What Is Managed WordPress Hosting?
We have a guide about it here on the Visualmodo blog so you can have more info.
Most packages on offer today are managed to some extent. Why? Because running a website is a lot more complicated than you’d think. Many people can create and run a WordPress-powered website without too much trouble. But how many people have network management skills or can create Nginx files and/or apply operating system upgrades to their servers via SSH?
Stored in computers with memory are all websites, processors, hard drives, ports that control internet traffic, and so on. They all need to be taken care of on an operating system level. If there’s a bug in the operating system, it has to be addressed. If malware has made its way into the machine, it must be cleared. That’s just scratching the surface of all the day-to-day things that need to be done to keep your site ticking.
Pros Managed Hosting WordPress
The overwhelming benefit of a managed WordPress hosting environment is that everything about it is completely tailored to running WordPress.
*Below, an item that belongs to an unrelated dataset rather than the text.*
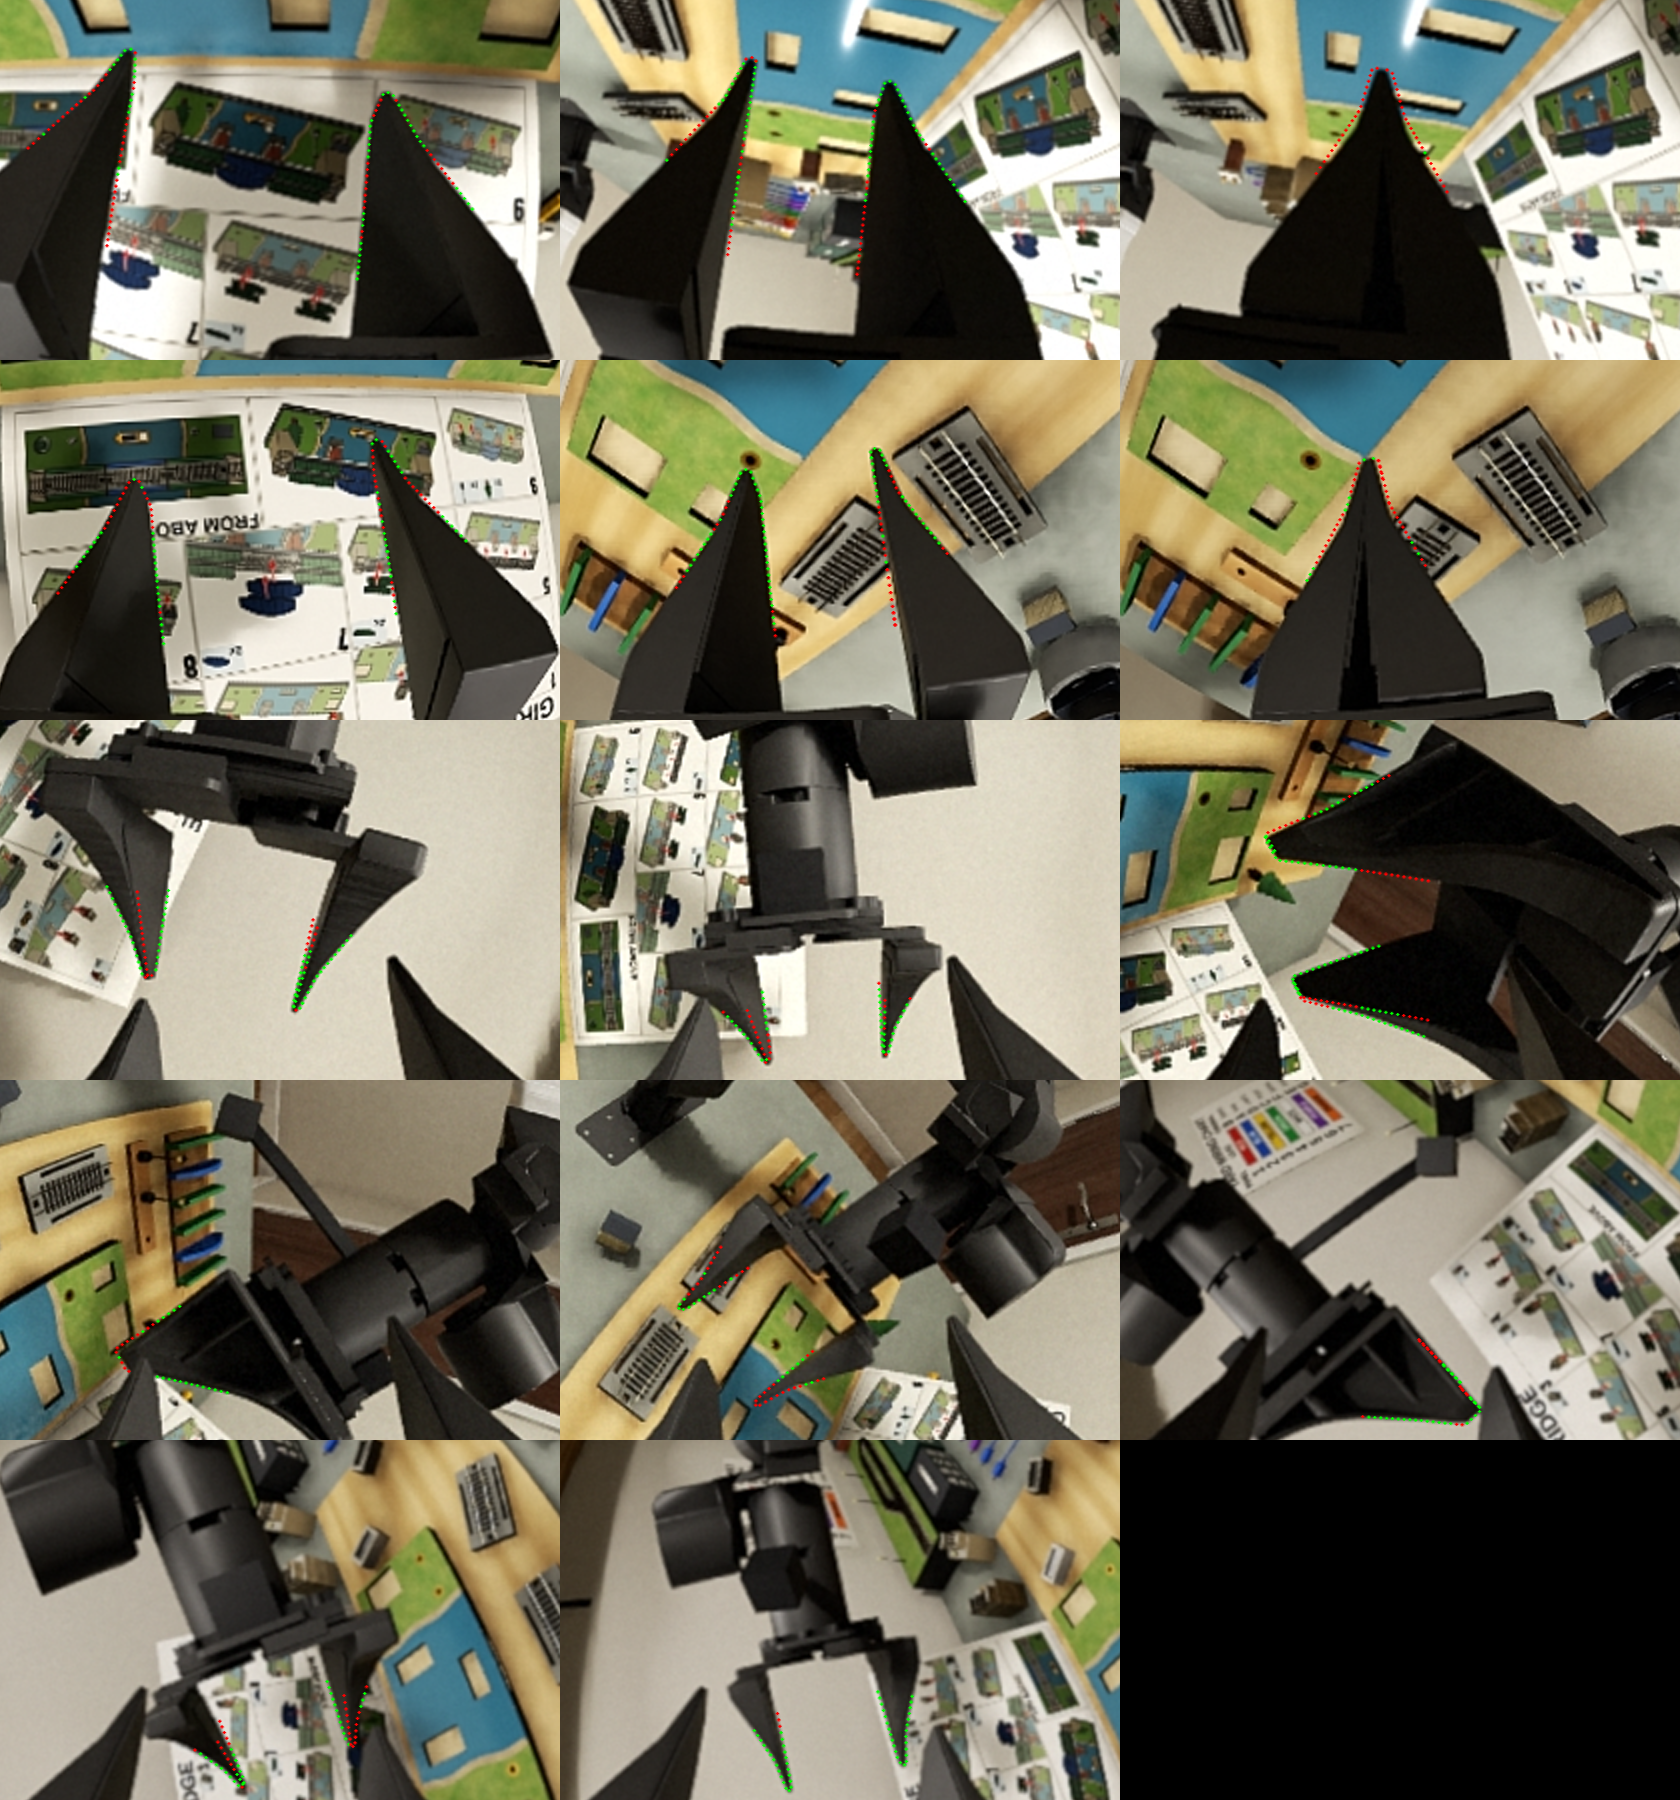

General hosts cannot optimize their systems for a specific platform because they need to be able to run so many different types of software. The same server may be running a WordPress site, a Joomla site, a custom-made site using Laravel, a Node server, and so on. There’s just no way to optimize for everything all at once.
The pros of managed WordPress hosting, on the other hand, are that it works exclusively with WordPress, and, as such, it can tailor all their servers — from the operating system and file system to command line tools — for optimal performance. A great example of this type of optimization is website caching. Something that can be made to work much more effectively at a server-side level than it can by simply using front-end WordPress plugins.
More Benefits in Managed WordPress Hosting
Security is another area where the pros of managed WordPress hosting excel. It’s much easier to build a secure system when you know exactly what’s running on it and what the weak points of specific software are. Because hosts understand how WordPress reacts when someone tries logging in with incorrect details, they can build specific tools into the server that lock out any malicious attempts automatically.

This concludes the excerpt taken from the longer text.